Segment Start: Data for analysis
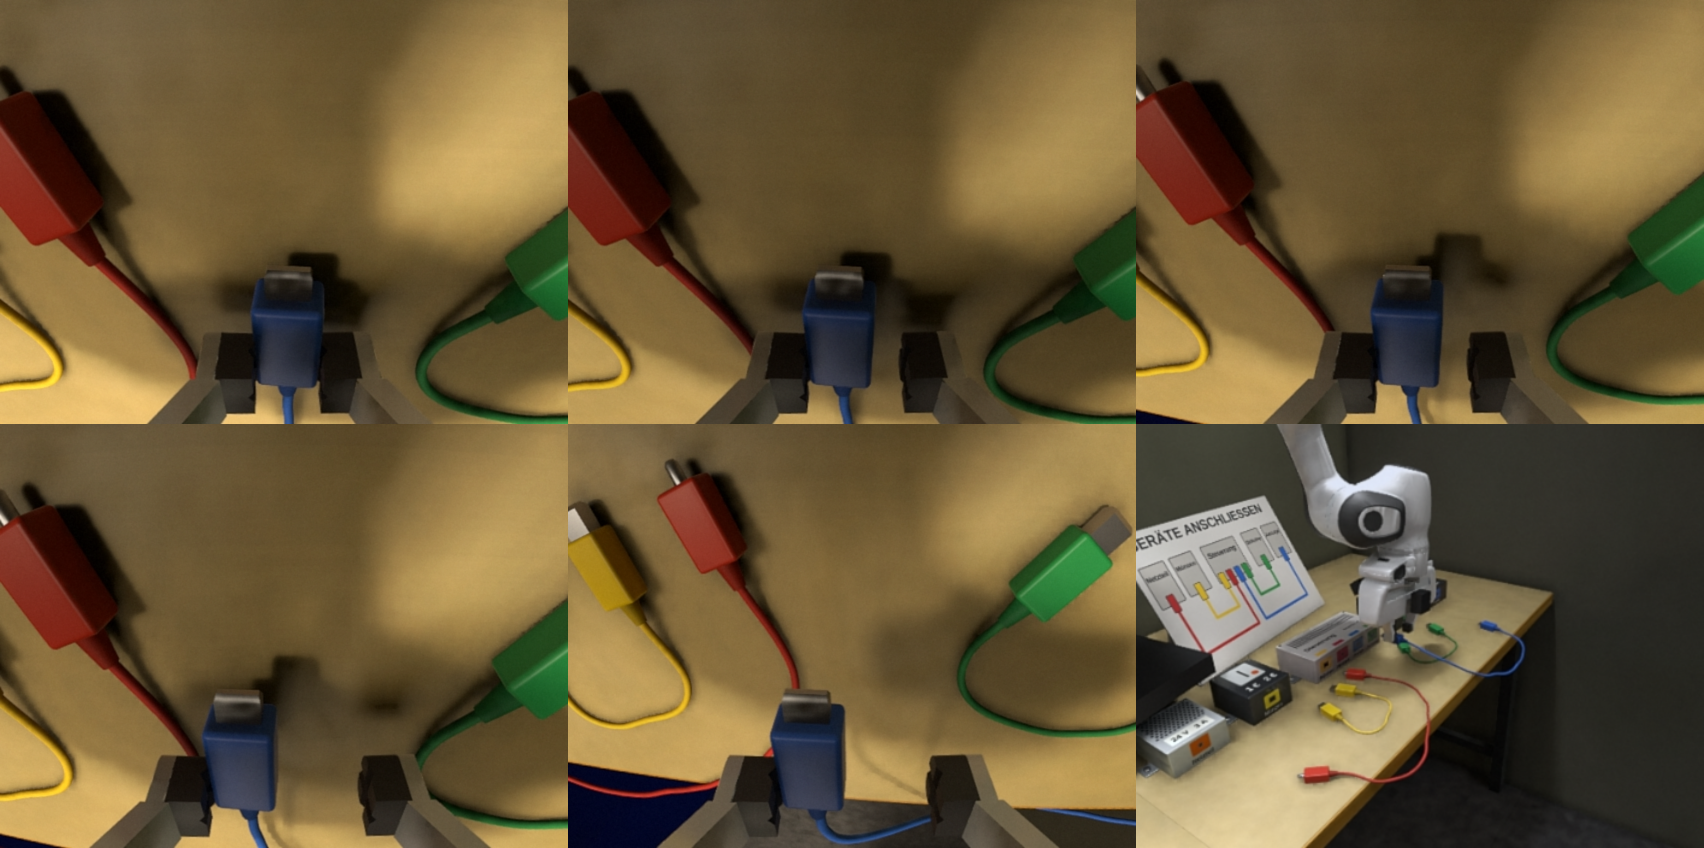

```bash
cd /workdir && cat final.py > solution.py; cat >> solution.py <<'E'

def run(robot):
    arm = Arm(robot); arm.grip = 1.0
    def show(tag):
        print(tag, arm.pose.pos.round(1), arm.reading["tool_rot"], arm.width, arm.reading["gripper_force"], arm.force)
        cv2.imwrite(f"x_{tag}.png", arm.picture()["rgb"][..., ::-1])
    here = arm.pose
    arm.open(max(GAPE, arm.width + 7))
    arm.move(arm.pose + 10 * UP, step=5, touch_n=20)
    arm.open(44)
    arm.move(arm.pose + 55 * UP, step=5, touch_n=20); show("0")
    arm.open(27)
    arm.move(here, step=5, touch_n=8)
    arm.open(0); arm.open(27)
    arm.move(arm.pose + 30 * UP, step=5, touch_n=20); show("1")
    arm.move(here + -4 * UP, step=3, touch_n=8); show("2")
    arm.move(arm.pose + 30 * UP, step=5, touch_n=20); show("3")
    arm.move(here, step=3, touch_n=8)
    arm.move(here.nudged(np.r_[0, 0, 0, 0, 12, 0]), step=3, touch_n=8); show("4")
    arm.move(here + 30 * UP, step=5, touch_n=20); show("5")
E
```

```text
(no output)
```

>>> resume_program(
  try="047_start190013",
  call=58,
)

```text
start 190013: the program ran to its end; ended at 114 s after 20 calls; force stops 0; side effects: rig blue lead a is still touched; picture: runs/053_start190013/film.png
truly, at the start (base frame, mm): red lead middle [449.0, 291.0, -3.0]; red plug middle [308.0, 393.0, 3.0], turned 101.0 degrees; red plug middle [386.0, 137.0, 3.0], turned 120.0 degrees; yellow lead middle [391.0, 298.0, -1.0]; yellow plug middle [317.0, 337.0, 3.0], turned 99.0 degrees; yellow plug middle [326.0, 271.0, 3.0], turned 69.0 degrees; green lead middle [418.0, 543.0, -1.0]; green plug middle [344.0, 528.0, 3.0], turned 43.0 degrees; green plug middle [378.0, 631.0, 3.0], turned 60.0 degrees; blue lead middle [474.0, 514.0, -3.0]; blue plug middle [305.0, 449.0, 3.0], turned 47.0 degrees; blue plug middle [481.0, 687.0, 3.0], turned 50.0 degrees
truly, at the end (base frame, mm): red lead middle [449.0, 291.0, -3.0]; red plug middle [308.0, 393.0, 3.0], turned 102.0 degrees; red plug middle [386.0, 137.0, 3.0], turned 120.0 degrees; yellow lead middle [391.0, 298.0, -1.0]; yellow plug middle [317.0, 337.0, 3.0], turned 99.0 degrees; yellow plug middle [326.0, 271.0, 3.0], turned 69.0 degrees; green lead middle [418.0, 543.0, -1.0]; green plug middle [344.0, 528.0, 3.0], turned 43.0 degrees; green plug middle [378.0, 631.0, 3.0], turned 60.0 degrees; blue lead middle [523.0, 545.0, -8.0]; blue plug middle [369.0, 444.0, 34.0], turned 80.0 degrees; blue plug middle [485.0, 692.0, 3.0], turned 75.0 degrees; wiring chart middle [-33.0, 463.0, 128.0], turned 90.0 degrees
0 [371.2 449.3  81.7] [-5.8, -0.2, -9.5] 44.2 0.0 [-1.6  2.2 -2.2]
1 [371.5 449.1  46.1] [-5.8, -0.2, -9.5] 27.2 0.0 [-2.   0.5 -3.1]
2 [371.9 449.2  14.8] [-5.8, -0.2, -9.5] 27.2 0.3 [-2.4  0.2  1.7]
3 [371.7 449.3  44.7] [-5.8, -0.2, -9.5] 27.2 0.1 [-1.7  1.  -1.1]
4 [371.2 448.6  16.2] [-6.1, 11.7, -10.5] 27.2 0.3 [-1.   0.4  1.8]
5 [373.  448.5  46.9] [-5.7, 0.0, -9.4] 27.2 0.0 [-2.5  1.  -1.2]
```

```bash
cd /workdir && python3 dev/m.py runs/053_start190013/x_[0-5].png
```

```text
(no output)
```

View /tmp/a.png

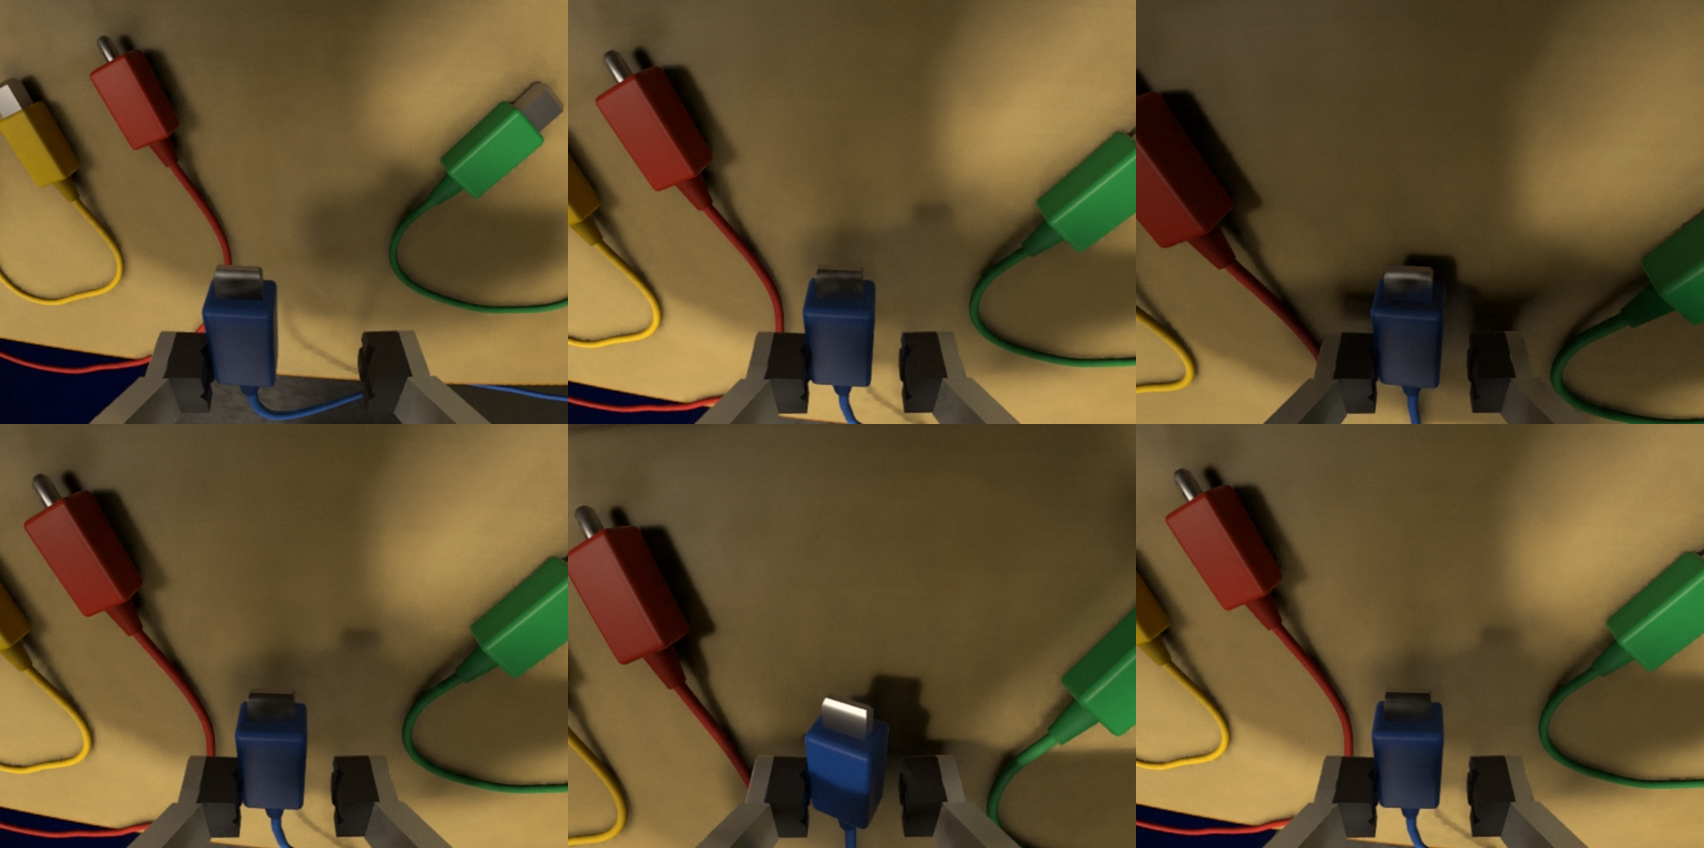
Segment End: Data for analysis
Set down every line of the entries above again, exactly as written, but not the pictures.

```bash
cd /workdir && cat final.py > solution.py; cat >> solution.py <<'E'

def run(robot):
    arm = Arm(robot); arm.grip = 1.0
    def show(tag):
        print(tag, arm.pose.pos.round(1), arm.reading["tool_rot"], arm.width, arm.reading["gripper_force"], arm.force)
        cv2.imwrite(f"x_{tag}.png", arm.picture()["rgb"][..., ::-1])
    here = arm.pose
    arm.open(max(GAPE, arm.width + 7))
    arm.move(arm.pose + 10 * UP, step=5, touch_n=20)
    arm.open(44)
    arm.move(arm.pose + 55 * UP, step=5, touch_n=20); show("0")
    arm.open(27)
    arm.move(here, step=5, touch_n=8)
    arm.open(0); arm.open(27)
    arm.move(arm.pose + 30 * UP, step=5, touch_n=20); show("1")
    arm.move(here + -4 * UP, step=3, touch_n=8); show("2")
    arm.move(arm.pose + 30 * UP, step=5, touch_n=20); show("3")
    arm.move(here, step=3, touch_n=8)
    arm.move(here.nudged(np.r_[0, 0, 0, 0, 12, 0]), step=3, touch_n=8); show("4")
    arm.move(here + 30 * UP, step=5, touch_n=20); show("5")
E
```

```text
(no output)
```

>>> resume_program(
  try="047_start190013",
  call=58,
)

```text
start 190013: the program ran to its end; ended at 114 s after 20 calls; force stops 0; side effects: rig blue lead a is still touched; picture: runs/053_start190013/film.png
truly, at the start (base frame, mm): red lead middle [449.0, 291.0, -3.0]; red plug middle [308.0, 393.0, 3.0], turned 101.0 degrees; red plug middle [386.0, 137.0, 3.0], turned 120.0 degrees; yellow lead middle [391.0, 298.0, -1.0]; yellow plug middle [317.0, 337.0, 3.0], turned 99.0 degrees; yellow plug middle [326.0, 271.0, 3.0], turned 69.0 degrees; green lead middle [418.0, 543.0, -1.0]; green plug middle [344.0, 528.0, 3.0], turned 43.0 degrees; green plug middle [378.0, 631.0, 3.0], turned 60.0 degrees; blue lead middle [474.0, 514.0, -3.0]; blue plug middle [305.0, 449.0, 3.0], turned 47.0 degrees; blue plug middle [481.0, 687.0, 3.0], turned 50.0 degrees
truly, at the end (base frame, mm): red lead middle [449.0, 291.0, -3.0]; red plug middle [308.0, 393.0, 3.0], turned 102.0 degrees; red plug middle [386.0, 137.0, 3.0], turned 120.0 degrees; yellow lead middle [391.0, 298.0, -1.0]; yellow plug middle [317.0, 337.0, 3.0], turned 99.0 degrees; yellow plug middle [326.0, 271.0, 3.0], turned 69.0 degrees; green lead middle [418.0, 543.0, -1.0]; green plug middle [344.0, 528.0, 3.0], turned 43.0 degrees; green plug middle [378.0, 631.0, 3.0], turned 60.0 degrees; blue lead middle [523.0, 545.0, -8.0]; blue plug middle [369.0, 444.0, 34.0], turned 80.0 degrees; blue plug middle [485.0, 692.0, 3.0], turned 75.0 degrees; wiring chart middle [-33.0, 463.0, 128.0], turned 90.0 degrees
0 [371.2 449.3  81.7] [-5.8, -0.2, -9.5] 44.2 0.0 [-1.6  2.2 -2.2]
1 [371.5 449.1  46.1] [-5.8, -0.2, -9.5] 27.2 0.0 [-2.   0.5 -3.1]
2 [371.9 449.2  14.8] [-5.8, -0.2, -9.5] 27.2 0.3 [-2.4  0.2  1.7]
3 [371.7 449.3  44.7] [-5.8, -0.2, -9.5] 27.2 0.1 [-1.7  1.  -1.1]
4 [371.2 448.6  16.2] [-6.1, 11.7, -10.5] 27.2 0.3 [-1.   0.4  1.8]
5 [373.  448.5  46.9] [-5.7, 0.0, -9.4] 27.2 0.0 [-2.5  1.  -1.2]
```

```bash
cd /workdir && python3 dev/m.py runs/053_start190013/x_[0-5].png
```

```text
(no output)
```

View /tmp/a.png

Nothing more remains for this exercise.